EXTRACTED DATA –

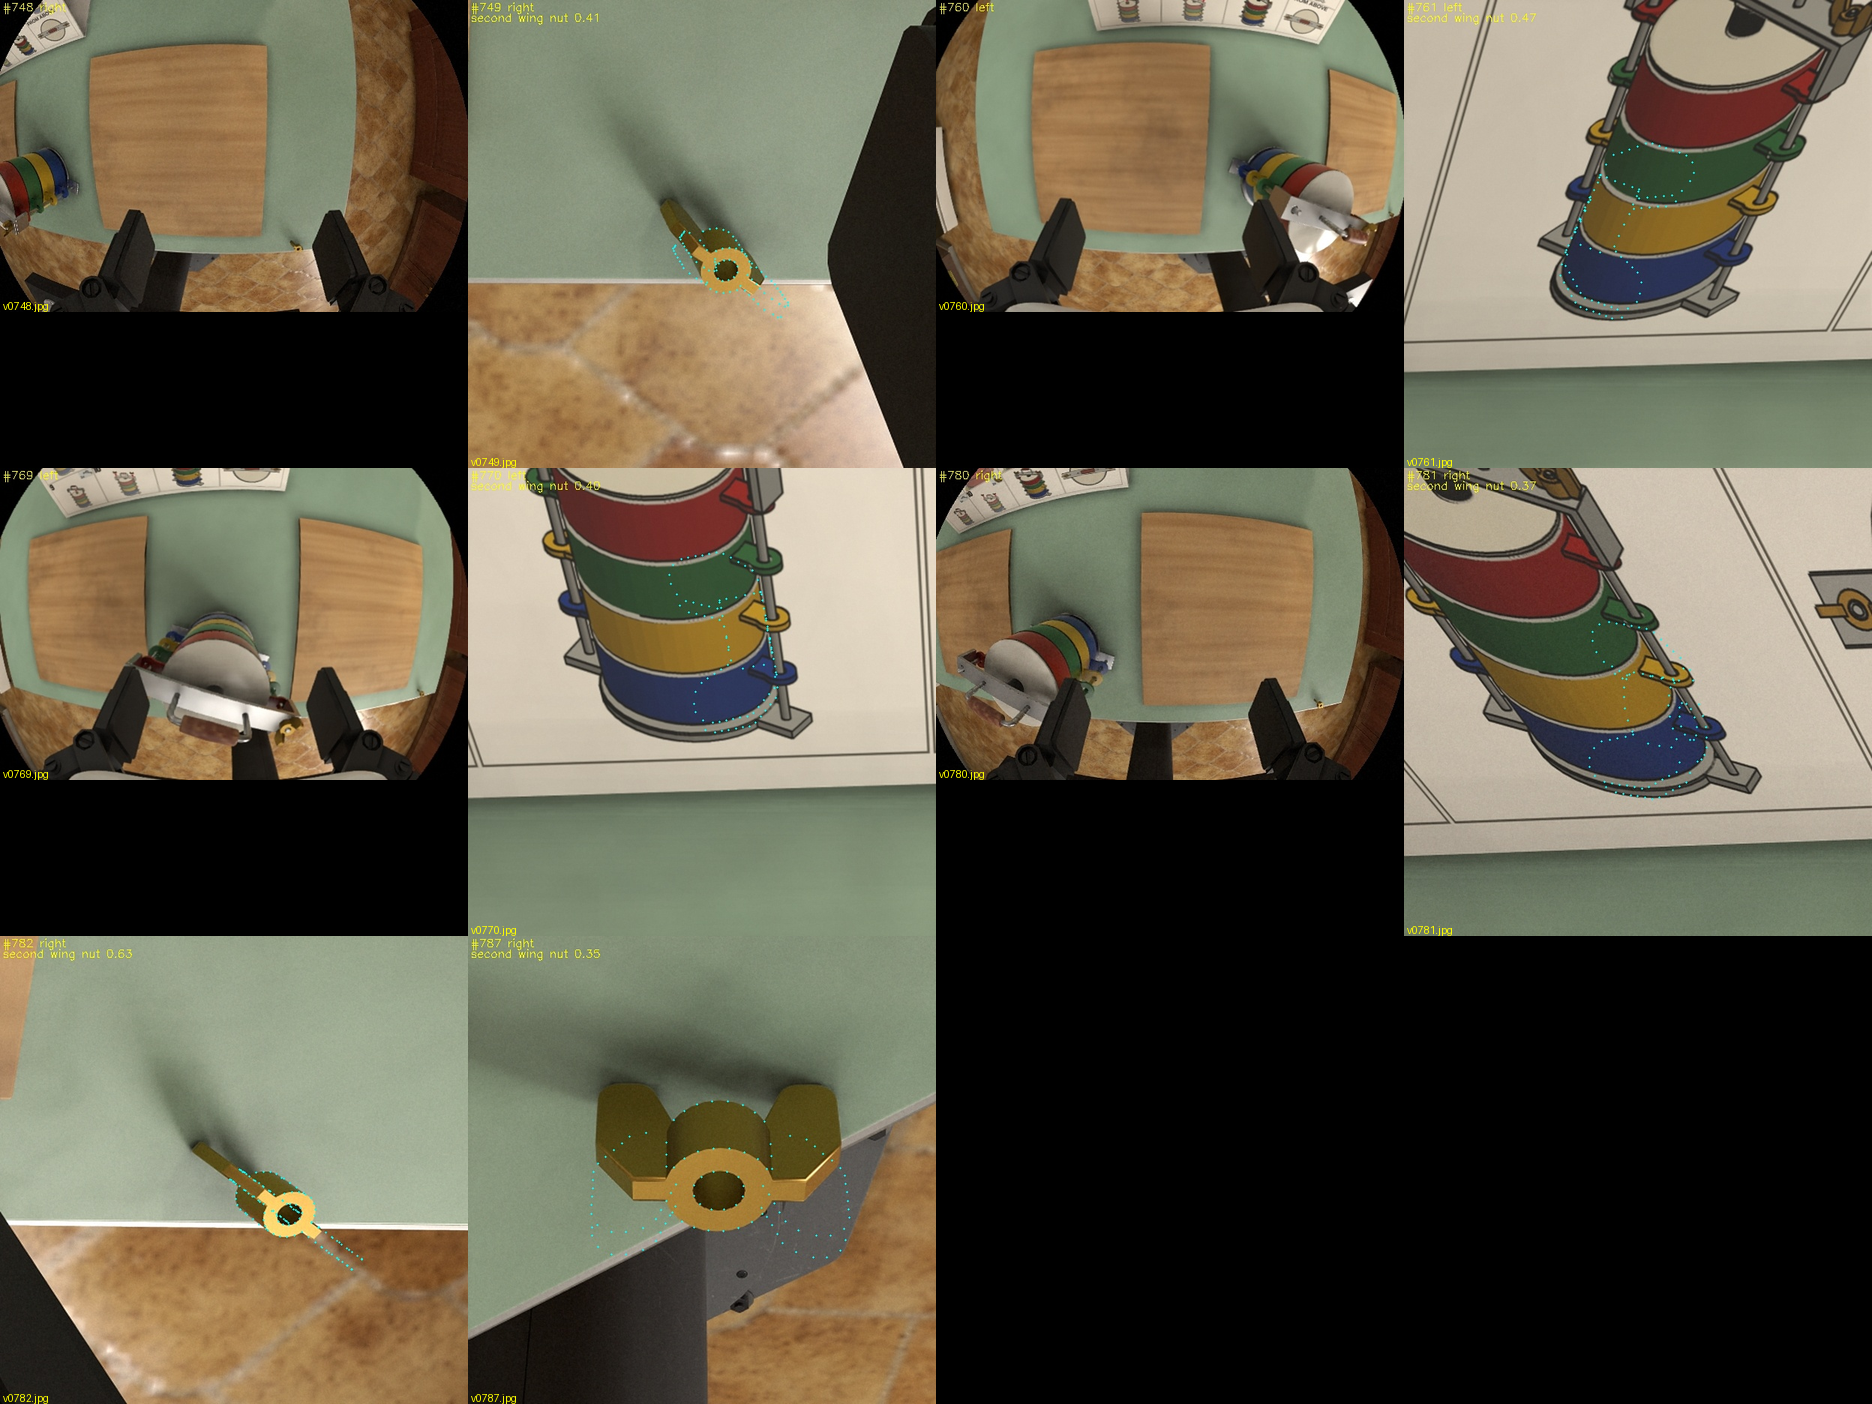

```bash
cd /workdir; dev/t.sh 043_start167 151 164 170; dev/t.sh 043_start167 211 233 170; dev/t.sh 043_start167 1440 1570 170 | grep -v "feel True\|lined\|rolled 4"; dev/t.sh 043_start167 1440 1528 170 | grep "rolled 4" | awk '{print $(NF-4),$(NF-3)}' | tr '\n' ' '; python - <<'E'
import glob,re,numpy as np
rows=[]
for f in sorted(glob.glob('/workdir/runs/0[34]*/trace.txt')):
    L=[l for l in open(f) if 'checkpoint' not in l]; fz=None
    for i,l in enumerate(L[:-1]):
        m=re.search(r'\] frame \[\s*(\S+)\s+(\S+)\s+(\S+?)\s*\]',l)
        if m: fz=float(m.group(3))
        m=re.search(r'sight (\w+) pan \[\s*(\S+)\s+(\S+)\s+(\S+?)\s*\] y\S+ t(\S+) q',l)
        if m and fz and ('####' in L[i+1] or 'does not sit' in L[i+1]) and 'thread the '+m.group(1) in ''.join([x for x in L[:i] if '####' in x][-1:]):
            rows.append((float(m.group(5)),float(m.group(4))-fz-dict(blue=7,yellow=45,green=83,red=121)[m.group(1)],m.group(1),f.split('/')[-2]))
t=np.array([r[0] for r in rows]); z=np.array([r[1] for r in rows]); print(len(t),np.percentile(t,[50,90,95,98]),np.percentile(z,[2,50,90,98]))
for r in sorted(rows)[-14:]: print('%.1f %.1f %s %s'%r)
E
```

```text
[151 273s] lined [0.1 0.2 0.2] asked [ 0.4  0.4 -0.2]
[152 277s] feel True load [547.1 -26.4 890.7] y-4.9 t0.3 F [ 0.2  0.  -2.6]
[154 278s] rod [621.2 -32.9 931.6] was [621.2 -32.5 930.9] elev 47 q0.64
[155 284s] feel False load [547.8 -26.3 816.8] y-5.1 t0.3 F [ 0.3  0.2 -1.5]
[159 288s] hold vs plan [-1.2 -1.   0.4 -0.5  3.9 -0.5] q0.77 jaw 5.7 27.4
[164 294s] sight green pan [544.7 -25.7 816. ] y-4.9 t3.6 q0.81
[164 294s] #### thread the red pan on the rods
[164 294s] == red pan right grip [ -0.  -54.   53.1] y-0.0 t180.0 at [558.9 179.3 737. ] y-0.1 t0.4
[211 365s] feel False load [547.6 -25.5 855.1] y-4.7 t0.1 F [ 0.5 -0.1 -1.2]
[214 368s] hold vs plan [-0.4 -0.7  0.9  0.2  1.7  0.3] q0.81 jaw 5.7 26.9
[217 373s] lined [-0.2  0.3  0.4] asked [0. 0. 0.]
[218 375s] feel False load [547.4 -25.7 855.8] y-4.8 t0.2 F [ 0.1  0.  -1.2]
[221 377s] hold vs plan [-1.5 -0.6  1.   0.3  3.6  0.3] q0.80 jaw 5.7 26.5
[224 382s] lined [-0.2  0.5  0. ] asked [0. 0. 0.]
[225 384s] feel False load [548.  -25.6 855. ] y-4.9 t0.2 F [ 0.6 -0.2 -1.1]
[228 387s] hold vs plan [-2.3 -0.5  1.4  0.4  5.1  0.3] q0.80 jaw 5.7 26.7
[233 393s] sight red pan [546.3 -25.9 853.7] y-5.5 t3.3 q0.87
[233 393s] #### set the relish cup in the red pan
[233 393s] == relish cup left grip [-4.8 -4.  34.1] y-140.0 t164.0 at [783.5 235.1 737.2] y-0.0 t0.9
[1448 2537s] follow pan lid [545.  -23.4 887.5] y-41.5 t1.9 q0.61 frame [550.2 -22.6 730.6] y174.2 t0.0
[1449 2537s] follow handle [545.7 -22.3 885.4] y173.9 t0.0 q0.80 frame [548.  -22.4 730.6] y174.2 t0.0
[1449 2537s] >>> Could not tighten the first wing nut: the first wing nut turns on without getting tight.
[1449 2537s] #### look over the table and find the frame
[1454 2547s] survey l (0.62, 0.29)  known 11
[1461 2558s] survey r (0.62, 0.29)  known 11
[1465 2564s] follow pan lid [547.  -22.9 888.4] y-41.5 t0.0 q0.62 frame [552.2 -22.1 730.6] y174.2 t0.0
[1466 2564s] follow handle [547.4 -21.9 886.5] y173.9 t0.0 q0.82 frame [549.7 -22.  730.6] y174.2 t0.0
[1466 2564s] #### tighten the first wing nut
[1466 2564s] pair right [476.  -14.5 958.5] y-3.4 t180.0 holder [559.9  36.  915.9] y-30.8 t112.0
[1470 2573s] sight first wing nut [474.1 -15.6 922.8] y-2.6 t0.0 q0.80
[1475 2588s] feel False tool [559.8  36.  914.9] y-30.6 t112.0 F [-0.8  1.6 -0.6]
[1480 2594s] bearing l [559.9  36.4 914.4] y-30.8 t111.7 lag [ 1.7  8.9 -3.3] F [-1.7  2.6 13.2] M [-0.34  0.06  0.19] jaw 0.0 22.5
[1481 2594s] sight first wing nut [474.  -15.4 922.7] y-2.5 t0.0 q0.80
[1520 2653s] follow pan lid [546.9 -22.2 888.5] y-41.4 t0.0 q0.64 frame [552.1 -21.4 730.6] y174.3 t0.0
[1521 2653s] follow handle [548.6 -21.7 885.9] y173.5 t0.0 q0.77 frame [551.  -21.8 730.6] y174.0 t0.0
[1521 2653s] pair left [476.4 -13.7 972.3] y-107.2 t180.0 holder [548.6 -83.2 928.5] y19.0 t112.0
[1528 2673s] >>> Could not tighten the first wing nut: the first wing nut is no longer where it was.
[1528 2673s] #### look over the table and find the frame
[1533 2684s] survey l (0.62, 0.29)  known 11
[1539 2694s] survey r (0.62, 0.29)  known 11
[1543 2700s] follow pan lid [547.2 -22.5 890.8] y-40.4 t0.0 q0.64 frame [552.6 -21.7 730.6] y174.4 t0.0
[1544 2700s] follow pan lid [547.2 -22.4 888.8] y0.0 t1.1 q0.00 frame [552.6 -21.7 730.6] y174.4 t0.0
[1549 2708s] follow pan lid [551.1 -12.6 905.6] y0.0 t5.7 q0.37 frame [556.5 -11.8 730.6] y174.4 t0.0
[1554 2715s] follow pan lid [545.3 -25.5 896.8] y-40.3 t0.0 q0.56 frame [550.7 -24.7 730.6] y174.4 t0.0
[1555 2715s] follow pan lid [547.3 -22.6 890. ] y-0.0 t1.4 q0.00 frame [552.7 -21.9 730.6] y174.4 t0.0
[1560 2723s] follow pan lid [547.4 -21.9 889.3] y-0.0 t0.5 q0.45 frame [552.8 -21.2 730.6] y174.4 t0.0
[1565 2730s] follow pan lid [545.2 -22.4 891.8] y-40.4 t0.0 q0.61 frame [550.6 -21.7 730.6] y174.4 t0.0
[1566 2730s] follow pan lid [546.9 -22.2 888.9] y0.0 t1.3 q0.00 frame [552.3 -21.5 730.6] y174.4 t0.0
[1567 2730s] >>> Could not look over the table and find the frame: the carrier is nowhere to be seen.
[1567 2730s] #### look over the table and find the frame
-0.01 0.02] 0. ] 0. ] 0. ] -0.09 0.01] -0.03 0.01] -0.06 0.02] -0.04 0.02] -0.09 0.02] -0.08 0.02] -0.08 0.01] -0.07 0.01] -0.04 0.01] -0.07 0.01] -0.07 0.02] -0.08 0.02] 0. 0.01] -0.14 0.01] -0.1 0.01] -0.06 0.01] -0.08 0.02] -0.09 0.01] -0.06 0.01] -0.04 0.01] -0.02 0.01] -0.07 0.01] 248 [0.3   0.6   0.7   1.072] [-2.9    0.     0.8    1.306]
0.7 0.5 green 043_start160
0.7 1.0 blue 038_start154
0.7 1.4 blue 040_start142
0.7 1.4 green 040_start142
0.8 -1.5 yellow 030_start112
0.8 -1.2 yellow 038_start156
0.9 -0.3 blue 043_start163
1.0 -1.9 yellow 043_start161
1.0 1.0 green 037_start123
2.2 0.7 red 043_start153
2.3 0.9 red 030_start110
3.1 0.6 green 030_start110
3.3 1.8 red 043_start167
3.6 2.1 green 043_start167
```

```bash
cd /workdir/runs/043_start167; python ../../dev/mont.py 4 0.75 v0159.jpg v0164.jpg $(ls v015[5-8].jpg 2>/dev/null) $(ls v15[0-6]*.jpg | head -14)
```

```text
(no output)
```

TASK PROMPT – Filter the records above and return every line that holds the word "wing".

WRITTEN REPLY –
[1449 2537s] >>> Could not tighten the first wing nut: the first wing nut turns on without getting tight.
[1466 2564s] #### tighten the first wing nut
[1470 2573s] sight first wing nut [474.1 -15.6 922.8] y-2.6 t0.0 q0.80
[1481 2594s] sight first wing nut [474.  -15.4 922.7] y-2.5 t0.0 q0.80
[1528 2673s] >>> Could not tighten the first wing nut: the first wing nut is no longer where it was.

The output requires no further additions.